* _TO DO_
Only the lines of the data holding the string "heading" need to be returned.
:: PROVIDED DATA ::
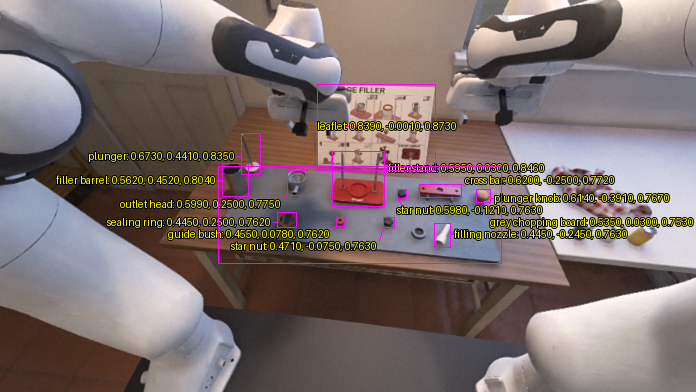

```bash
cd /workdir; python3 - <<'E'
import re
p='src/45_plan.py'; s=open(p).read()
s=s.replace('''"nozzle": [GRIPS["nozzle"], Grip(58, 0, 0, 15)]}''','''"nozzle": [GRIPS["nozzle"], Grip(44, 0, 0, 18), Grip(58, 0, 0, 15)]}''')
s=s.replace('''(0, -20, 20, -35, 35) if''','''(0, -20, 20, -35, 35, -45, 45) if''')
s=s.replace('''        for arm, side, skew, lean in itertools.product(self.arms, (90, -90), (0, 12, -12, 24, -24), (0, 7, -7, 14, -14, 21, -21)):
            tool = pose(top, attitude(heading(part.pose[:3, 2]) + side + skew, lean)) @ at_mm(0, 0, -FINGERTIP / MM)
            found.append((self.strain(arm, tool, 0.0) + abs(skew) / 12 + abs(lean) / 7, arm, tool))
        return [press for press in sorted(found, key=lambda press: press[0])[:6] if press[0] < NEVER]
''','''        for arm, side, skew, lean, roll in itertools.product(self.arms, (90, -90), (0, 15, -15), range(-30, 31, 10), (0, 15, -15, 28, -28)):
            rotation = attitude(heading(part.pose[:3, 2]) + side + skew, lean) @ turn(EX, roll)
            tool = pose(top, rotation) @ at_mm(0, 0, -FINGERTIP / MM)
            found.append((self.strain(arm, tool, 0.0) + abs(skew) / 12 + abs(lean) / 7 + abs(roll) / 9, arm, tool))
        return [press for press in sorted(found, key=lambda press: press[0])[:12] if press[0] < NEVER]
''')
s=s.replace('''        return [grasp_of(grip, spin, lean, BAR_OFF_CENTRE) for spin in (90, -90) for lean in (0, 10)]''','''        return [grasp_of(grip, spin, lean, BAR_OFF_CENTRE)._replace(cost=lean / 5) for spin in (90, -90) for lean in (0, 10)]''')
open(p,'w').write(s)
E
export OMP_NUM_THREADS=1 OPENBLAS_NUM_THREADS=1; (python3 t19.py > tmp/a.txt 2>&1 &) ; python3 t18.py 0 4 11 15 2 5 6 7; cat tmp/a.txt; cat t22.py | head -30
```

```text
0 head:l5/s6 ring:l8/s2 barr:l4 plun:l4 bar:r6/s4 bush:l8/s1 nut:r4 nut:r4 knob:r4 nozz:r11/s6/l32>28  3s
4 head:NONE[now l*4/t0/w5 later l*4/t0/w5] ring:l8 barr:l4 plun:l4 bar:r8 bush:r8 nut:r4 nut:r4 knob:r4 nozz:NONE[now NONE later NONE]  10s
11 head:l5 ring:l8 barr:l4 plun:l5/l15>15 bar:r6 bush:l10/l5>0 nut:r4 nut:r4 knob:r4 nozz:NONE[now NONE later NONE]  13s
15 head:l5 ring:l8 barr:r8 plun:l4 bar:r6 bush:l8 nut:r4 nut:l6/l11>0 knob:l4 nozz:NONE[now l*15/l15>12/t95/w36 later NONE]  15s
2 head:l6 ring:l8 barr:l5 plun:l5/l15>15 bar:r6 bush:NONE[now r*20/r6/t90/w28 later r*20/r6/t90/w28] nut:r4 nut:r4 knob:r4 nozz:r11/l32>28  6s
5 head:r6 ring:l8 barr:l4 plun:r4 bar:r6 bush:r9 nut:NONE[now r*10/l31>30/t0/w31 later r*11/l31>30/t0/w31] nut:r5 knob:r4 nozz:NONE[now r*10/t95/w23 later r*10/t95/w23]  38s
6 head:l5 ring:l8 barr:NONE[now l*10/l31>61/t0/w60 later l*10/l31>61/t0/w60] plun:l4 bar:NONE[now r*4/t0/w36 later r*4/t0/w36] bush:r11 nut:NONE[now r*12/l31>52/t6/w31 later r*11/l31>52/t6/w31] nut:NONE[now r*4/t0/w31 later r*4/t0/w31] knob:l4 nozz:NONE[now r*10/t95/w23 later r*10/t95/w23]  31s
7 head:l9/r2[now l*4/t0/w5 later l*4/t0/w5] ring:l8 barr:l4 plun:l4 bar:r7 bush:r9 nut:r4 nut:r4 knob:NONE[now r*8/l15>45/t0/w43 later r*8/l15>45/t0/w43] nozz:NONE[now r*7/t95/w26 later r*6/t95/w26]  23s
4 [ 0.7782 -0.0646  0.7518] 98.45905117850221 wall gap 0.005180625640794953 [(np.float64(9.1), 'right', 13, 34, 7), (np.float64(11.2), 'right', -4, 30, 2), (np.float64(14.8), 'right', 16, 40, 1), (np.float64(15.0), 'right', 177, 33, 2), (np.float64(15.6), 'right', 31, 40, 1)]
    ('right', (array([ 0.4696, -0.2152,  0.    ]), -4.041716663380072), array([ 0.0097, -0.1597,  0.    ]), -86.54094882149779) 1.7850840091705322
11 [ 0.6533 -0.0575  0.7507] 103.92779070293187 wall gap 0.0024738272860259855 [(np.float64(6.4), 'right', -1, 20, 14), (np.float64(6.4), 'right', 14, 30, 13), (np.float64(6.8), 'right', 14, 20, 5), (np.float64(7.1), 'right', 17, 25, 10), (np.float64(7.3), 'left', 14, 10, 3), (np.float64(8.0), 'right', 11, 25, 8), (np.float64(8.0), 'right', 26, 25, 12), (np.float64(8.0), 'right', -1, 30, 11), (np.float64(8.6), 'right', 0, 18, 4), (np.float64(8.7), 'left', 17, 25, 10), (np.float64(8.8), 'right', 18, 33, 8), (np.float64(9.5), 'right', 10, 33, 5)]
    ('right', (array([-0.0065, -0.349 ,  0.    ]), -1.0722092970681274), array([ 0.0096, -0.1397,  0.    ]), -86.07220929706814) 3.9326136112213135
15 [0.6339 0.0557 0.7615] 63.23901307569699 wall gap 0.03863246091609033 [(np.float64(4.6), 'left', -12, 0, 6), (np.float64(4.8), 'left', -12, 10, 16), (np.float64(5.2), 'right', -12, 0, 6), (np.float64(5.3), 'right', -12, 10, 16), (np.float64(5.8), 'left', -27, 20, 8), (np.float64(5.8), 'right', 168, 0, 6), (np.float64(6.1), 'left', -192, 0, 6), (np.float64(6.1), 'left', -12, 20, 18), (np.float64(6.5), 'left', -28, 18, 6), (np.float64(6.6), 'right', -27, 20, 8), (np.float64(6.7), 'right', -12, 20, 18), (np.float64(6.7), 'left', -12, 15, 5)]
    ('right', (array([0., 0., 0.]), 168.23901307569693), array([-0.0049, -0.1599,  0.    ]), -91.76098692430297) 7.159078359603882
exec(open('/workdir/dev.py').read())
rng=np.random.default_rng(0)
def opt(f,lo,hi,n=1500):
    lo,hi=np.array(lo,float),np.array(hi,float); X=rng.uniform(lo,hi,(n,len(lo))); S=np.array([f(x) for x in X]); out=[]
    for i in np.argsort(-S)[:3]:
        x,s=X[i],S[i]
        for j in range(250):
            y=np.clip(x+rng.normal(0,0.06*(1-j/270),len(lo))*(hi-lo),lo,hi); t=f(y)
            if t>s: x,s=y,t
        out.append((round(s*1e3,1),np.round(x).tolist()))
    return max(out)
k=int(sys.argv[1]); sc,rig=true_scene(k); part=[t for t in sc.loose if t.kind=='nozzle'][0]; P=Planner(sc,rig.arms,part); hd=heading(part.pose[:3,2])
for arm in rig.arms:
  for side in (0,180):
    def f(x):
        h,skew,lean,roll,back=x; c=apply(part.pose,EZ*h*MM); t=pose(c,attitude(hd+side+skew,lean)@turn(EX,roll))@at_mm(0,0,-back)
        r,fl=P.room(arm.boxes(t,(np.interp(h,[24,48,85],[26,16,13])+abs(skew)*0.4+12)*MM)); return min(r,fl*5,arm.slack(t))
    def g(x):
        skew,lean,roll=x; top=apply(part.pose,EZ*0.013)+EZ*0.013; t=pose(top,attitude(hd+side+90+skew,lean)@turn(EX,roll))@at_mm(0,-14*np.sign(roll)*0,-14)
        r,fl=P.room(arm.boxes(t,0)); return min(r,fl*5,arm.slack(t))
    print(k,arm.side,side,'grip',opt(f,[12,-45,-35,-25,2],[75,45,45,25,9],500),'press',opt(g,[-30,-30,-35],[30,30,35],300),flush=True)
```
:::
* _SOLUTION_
            tool = pose(top, attitude(heading(part.pose[:3, 2]) + side + skew, lean)) @ at_mm(0, 0, -FINGERTIP / MM)
            rotation = attitude(heading(part.pose[:3, 2]) + side + skew, lean) @ turn(EX, roll)
k=int(sys.argv[1]); sc,rig=true_scene(k); part=[t for t in sc.loose if t.kind=='nozzle'][0]; P=Planner(sc,rig.arms,part); hd=heading(part.pose[:3,2])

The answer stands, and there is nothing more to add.